Lowell Sun photo
From left, Jim Neary, Matt McCafferty, John O'Donnell, Brian Sheehan, Ray Crowe and Ken O'Neill.

11/04/2014
Lowell Sun
By Amelia Pak-Harvey

LOWELL -- Growing up in the Sacred Heart neighborhood, they were known as "the churchyard boys" -- they attended services at the Sacred Heart Parish, played sports in the church's backyard and finished eighth grade at the Sacred Heart Grammar School.

Nearly 50 years later, the church and its yard are the site of new condominiums, but the group of childhood friends are coming together to keep the memory of their youth alive.

With the help of various sponsors, six of the original churchyard boys are establishing a Sacred Heart Neighborhood scholarship for Lowell natives at UMass Lowell, where they all attended college.

"That is our hometown school," said Matt McCafferty, husband of UMass Lowell Vice Chancellor of University Relations Patricia McCafferty and one of the scholarship's founding trustees. "Even now, we're still kind of hometown guys, and that's important to us."

The trustees acknowledge the rising cost of a college education -- when they were in college in the '70s, tuition was about $300 a semester and they could pay for their entire tuition with one job.

For trustee John O'Donnell, a co-op at his current employer, Raytheon Co., paid for his education. Trustee Ken O'Neill worked as a paper carrier for The Sun.

Meanwhile, Sheehan worked in a downtown Lowell store.

"That's how my education was paid for," Sheehan said. "But you can't do that today."

The churchyard gang, which also includes alumni Ray Crowe and James Neary, hopes to begin an endowment of more than $50,000 in the next five years.

The university will award the scholarship, which totals 4 percent of the endowment fund each year, to students from Lowell who demonstrate financial need.

Preference is given to first-generation college students, because the founders were among the first in their families to go to college.

"I don't think any of us came from money, and we had multiple brothers and sisters," Sheehan said. "But we came to this school at a time when education was attainable, and now it's a lot harder."

UMass Lowell junior Ricardo Torres, who came to the U.S. from Puerto Rico at age 12, is the first to receive the scholarship this year. He's studying Spanish with a minor in education, with the hopes of becoming a middle-school Spanish teacher.

The $1,000 he received is a big help, he said.

"Financially, I always have a tough time," he said. "But with people like this helping people like me achieve the goals that we have, it's an honor to have people that care like that."

Torres, who runs on the school's track and cross-country teams, said coming to UMass Lowell was the best decision he has made.

"Since I was the first-generation college student from my family, I wanted to stay close to home," he said. "I just wanted to stay close to my younger brother to help him out whenever he needed anything, and just stay close to my mom."

Torres' mother reminds him he's setting an example for his brother, a junior at Lowell High.

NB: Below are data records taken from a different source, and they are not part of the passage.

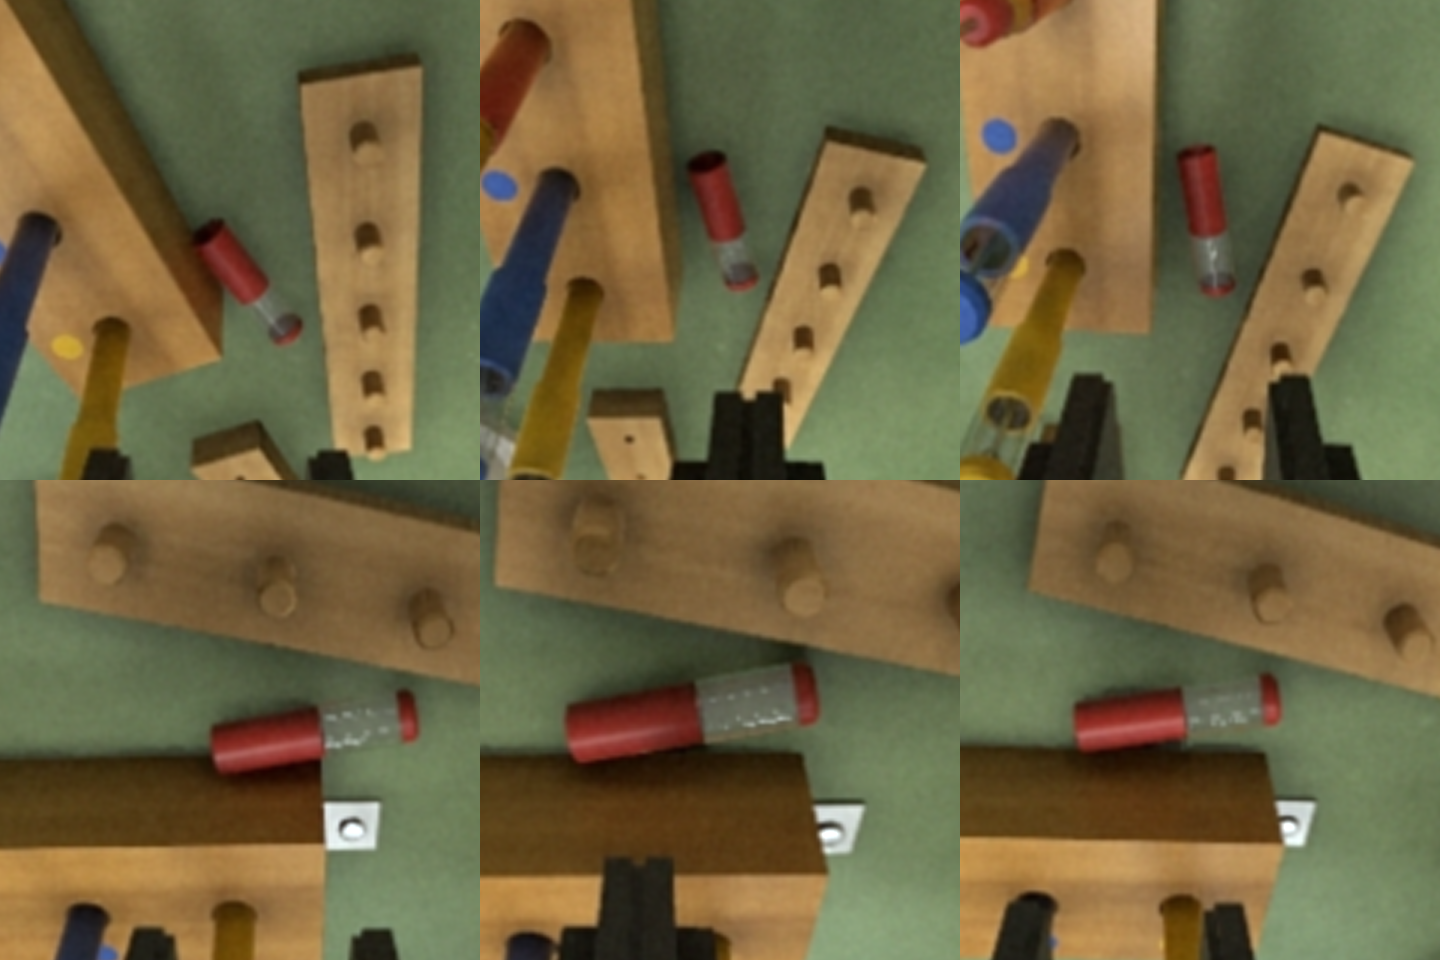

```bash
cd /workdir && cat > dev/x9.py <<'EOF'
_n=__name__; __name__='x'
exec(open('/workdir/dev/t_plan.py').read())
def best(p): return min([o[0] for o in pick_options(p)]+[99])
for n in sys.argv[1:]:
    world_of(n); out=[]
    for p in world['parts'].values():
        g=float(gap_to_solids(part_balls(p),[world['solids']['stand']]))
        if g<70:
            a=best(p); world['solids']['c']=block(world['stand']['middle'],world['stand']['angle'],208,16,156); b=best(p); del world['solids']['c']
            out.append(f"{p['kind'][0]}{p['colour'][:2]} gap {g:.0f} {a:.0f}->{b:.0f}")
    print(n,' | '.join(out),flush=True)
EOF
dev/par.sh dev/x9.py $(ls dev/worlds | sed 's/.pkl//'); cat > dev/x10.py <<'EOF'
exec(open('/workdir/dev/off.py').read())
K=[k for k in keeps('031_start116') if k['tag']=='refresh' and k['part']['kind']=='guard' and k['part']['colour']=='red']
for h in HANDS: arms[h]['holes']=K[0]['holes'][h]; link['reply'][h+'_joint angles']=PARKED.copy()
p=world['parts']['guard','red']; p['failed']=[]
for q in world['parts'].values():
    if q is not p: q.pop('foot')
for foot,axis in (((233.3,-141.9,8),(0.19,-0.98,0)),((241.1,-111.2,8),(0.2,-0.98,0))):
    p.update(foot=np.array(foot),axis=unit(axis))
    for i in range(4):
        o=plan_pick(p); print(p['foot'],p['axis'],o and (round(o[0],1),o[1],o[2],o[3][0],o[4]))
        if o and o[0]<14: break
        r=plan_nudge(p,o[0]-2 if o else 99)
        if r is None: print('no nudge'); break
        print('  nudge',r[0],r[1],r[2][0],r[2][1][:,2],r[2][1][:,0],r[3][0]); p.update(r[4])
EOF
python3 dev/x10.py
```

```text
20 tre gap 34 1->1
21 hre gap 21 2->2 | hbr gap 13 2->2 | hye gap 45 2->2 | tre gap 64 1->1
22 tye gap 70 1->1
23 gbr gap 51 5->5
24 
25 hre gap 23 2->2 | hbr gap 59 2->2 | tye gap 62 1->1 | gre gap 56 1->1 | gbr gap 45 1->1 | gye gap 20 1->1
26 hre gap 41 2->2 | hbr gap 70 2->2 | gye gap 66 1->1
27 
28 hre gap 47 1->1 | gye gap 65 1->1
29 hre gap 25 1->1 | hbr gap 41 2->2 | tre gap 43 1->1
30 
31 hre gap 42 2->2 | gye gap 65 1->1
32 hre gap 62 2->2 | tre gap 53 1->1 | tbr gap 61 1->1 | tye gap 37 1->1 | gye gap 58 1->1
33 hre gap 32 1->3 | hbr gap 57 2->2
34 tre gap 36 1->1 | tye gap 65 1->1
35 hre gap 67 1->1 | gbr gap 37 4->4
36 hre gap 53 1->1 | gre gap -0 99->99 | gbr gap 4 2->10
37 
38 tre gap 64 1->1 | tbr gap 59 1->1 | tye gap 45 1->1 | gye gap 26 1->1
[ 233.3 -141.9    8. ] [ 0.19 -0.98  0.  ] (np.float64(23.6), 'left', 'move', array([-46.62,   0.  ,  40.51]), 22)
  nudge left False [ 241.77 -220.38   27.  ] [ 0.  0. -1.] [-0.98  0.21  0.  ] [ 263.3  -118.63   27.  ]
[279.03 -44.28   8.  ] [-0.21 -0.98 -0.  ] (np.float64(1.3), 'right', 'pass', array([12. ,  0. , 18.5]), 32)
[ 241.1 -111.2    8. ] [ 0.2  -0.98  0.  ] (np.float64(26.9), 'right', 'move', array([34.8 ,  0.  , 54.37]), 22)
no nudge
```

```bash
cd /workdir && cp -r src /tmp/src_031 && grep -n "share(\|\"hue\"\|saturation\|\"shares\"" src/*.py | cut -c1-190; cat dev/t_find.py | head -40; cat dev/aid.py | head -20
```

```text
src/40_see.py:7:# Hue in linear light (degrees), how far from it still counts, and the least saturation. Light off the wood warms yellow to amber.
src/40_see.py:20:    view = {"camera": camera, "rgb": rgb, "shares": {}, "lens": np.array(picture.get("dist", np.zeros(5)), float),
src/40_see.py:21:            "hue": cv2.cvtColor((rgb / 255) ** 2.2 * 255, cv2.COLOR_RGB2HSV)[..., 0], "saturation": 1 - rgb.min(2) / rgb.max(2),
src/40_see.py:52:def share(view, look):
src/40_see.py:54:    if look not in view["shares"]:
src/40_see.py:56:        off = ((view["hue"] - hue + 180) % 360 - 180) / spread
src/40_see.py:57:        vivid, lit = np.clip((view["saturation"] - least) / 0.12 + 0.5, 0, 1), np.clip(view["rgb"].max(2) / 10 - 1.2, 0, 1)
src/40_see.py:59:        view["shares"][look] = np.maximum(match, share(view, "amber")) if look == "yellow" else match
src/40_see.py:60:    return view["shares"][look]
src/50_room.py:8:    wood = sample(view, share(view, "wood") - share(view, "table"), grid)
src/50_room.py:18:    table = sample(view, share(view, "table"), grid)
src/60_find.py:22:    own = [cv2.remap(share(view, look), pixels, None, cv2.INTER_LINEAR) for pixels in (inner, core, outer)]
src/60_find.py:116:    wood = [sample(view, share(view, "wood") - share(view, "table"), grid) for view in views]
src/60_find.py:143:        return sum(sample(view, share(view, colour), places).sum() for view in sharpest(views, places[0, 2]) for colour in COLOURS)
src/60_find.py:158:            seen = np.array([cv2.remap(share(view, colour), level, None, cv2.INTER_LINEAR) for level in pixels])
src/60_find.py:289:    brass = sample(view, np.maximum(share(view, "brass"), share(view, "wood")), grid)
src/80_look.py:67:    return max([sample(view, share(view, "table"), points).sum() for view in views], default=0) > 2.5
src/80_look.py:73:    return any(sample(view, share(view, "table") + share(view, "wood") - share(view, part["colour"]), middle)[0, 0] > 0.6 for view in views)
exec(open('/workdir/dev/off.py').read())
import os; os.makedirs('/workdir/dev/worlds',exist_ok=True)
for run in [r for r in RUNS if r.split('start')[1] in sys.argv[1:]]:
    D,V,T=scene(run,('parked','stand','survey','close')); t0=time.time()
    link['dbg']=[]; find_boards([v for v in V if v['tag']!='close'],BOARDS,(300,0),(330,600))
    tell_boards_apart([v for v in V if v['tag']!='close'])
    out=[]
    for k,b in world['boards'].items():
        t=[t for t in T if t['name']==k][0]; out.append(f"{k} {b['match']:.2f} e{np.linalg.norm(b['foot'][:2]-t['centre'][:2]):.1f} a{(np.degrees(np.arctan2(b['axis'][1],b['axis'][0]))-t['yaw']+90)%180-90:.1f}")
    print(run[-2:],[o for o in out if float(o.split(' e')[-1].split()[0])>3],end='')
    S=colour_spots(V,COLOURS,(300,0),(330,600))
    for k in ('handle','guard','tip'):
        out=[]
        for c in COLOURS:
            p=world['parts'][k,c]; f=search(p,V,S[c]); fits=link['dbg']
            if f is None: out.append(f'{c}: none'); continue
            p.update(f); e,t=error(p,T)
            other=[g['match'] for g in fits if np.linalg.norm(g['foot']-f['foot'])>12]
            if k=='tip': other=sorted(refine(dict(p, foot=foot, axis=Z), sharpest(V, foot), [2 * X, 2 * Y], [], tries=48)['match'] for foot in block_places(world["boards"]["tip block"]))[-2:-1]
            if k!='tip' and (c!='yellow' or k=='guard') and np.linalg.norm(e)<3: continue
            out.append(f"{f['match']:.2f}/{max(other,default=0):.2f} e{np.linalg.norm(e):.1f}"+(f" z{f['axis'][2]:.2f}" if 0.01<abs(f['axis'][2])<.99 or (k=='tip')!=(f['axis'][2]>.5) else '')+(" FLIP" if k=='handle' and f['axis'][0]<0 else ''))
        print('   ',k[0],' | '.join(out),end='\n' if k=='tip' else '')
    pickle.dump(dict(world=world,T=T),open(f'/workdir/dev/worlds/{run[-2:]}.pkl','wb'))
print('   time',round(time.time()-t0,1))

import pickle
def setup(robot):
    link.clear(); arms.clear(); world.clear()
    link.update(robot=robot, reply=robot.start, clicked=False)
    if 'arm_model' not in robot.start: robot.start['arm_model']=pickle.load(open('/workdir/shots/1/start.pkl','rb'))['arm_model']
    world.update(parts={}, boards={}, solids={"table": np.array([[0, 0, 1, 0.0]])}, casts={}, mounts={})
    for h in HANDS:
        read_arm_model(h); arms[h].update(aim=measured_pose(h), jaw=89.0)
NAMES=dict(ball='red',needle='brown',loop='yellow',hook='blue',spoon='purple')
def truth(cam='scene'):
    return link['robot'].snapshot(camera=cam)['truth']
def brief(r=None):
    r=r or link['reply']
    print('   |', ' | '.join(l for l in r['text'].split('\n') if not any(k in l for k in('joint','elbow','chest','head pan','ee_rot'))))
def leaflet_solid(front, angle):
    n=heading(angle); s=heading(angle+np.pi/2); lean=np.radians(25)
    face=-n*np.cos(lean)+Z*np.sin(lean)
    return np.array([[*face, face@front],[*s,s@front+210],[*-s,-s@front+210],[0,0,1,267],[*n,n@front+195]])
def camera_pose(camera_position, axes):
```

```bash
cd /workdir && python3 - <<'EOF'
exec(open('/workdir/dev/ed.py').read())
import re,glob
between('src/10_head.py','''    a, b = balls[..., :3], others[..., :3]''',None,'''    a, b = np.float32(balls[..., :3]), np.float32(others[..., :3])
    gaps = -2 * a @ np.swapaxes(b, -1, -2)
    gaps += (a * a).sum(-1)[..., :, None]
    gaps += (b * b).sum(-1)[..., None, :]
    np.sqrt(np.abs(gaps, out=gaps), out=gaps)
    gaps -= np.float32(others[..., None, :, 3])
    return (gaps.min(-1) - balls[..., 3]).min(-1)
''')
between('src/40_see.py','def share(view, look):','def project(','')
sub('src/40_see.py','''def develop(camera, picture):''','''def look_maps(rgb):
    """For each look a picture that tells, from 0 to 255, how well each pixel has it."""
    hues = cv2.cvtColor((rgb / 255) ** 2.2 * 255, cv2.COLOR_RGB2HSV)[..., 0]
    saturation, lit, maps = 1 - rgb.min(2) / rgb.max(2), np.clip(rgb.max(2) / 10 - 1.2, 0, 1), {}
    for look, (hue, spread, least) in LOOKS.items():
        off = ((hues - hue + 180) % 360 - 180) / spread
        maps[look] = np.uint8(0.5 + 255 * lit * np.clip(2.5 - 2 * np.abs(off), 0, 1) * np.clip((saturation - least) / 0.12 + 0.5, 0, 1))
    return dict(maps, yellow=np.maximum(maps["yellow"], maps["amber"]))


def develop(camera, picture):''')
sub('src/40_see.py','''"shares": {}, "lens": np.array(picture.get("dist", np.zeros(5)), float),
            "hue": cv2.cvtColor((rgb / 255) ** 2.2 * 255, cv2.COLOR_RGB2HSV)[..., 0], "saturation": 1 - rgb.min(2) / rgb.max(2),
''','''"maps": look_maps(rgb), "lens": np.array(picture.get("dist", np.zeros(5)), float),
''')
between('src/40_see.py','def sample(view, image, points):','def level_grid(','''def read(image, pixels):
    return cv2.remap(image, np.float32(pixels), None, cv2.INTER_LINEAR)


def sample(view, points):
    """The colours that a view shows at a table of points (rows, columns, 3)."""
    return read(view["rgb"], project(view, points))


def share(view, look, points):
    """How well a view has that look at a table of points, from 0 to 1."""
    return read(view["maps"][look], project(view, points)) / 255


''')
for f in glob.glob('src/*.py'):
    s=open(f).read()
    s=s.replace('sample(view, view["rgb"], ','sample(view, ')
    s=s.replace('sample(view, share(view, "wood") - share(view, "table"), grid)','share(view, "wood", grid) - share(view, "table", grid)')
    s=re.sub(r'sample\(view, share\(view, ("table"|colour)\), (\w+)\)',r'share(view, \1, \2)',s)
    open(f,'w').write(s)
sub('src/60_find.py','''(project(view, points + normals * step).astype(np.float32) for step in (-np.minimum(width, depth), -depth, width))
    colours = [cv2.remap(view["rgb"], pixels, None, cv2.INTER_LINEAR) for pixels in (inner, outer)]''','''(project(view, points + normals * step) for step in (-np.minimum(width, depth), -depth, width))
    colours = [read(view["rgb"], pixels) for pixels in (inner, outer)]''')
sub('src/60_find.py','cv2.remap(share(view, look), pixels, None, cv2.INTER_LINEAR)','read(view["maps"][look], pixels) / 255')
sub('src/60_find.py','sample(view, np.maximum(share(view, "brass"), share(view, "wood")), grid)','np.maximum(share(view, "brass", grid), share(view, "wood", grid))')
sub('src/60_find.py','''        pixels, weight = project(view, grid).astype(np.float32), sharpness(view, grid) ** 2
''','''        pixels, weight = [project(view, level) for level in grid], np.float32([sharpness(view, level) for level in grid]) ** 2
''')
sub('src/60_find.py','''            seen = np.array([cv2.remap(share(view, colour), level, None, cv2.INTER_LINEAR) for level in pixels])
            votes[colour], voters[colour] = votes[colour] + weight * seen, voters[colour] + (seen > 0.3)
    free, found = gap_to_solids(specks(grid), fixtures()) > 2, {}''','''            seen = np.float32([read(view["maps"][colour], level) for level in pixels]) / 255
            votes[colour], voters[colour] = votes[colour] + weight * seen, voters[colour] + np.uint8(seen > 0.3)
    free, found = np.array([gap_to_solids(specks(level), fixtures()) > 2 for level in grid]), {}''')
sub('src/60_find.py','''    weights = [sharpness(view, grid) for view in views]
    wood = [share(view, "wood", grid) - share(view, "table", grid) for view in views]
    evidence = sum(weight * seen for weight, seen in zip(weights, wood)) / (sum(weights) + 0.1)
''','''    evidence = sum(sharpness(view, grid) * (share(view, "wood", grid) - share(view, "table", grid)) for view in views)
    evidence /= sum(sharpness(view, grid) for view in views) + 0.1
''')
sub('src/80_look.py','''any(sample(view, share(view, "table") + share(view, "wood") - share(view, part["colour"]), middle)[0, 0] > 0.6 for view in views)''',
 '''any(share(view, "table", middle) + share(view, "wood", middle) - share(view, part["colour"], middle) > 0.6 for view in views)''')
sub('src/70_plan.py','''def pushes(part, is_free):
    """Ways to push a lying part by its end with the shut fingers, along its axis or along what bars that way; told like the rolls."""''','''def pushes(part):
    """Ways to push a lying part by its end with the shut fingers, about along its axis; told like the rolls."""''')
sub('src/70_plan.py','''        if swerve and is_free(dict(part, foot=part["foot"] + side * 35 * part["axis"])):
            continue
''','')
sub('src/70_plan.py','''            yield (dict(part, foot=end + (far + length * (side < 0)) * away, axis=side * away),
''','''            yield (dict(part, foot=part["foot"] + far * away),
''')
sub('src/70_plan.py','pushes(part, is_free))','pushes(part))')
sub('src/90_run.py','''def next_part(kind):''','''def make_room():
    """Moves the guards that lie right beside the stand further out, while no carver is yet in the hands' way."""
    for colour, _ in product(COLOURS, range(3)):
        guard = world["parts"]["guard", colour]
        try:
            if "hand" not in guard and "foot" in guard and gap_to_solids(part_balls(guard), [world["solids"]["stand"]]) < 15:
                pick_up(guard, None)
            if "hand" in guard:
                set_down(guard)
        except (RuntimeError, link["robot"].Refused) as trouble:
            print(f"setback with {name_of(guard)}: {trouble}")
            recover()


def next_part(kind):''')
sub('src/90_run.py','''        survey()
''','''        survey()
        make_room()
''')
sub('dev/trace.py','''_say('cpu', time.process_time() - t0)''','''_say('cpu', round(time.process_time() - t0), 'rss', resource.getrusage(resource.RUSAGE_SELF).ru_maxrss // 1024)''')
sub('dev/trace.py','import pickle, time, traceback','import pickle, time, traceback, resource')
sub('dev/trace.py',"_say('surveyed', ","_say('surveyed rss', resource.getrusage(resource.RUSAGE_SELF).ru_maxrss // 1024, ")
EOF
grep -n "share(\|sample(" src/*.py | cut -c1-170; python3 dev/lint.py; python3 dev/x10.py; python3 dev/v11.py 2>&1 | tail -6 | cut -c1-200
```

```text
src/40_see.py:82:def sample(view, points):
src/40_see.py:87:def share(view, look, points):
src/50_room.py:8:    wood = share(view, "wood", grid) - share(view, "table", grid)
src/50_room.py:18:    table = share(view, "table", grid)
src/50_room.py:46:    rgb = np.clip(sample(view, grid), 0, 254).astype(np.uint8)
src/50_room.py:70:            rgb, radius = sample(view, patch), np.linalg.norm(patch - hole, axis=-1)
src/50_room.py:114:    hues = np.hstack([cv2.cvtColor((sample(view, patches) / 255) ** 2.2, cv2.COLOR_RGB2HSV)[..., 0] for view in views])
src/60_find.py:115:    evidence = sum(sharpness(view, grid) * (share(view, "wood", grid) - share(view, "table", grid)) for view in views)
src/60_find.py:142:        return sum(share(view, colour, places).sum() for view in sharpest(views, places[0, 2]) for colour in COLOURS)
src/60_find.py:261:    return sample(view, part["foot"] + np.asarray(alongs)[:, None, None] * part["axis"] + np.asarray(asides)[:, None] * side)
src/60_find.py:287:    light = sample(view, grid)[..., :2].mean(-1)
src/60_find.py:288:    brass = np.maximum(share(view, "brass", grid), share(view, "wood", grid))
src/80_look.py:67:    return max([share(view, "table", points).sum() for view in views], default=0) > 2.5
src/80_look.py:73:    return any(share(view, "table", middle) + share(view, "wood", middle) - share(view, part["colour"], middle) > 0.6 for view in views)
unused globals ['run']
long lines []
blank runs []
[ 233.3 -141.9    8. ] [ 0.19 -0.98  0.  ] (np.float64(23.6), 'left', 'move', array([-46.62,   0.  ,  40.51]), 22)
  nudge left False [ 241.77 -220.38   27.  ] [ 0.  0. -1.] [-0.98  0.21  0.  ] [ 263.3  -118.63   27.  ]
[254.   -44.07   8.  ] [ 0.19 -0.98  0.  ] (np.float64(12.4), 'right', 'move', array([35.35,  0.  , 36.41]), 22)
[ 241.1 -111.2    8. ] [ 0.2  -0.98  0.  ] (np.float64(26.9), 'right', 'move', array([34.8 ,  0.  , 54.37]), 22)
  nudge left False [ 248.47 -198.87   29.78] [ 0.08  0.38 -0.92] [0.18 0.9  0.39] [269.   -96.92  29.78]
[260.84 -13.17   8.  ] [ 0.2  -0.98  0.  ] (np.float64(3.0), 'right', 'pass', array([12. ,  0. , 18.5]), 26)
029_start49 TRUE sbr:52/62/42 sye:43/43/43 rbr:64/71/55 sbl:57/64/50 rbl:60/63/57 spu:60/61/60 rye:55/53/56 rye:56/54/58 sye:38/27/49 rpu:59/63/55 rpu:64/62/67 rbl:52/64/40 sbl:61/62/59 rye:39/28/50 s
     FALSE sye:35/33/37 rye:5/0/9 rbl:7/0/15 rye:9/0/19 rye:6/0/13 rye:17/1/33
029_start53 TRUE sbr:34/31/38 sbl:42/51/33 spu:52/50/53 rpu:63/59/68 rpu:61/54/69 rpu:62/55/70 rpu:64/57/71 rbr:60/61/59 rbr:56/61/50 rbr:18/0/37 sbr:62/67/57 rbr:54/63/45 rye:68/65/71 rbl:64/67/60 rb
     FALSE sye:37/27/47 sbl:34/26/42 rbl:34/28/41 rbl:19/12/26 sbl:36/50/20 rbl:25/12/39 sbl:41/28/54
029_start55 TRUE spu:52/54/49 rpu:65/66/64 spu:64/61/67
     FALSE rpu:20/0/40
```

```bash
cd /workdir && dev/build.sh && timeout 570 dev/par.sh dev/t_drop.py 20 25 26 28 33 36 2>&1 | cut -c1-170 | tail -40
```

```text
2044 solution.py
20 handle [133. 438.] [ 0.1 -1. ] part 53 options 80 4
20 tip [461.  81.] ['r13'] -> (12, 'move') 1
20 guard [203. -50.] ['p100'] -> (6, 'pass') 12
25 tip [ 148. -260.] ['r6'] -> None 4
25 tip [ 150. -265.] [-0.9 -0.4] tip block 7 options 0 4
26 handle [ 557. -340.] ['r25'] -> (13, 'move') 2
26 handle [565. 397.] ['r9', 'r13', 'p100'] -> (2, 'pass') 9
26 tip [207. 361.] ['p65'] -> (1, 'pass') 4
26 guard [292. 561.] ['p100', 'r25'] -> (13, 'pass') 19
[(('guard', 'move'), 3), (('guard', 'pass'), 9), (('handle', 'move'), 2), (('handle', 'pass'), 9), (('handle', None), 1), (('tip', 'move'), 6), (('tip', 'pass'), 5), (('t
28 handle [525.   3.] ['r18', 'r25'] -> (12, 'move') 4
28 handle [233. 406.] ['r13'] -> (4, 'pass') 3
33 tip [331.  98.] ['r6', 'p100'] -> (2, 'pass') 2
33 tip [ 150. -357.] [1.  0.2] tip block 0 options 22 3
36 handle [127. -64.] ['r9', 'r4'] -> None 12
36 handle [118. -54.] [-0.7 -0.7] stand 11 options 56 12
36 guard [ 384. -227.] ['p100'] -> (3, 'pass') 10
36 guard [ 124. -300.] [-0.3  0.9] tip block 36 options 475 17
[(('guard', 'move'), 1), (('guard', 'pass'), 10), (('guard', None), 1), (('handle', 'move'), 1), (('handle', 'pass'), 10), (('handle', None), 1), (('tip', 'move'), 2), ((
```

"My mom always shoots me a text message in the middle of the night and she's just always like, 'It's probably tough right now, you have a rough time, but at the end you're going to come out on top,'" he said. "'You're just laying down the road for your brother to take.'"

The trustee group appreciates their humble beginnings in the Irish Catholic, working-class neighborhood that had Sacred Heart at its core.

They remember playing in Little League baseball and listening to the Sacred Heart band practice every Monday.

"I think we're very lucky, fortunate people," O'Donnell said. "There's other communities that don't have, I think, what we had. I say that sincerely. We have great friendship and the community that we were in was fantastic."

Their older brothers and sisters hung out with each other as what O'Donnell said was one great big family.

"We all knew everybody's families," he said. "I truly believe we were all an extension of a real big family."

When they graduated from Sacred Heart Grammar School, five of the six continued to Lowell High.

Now with their own children, the group reconnects over UMass Lowell hockey games, where McCafferty first mentioned the idea. 

"When Matt came up with an idea for a scholarship and being able to give back, I think we were all immediately excited to do it," Sheehan said.

This Saturday, the group will host a fundraiser for the endowed scholarship at the UMass Lowell Inn & Conference Center. Tickets can be purchased at $50 online at alumni.uml.edu/sacredheartfundraiser or through the Alumni Office at 978-934-3140.

With ticket sales, donations and sponsorships, the scholarship is set to raise more than $30,000 -- an initiative that began with fond memories of childhood, initiated by a group of churchyard friends.

"No matter who you meet in the future in your life, no matter what acquaintances you make or friends you make in the future," Sheehan said, "nobody knows you like the guys you grew up with."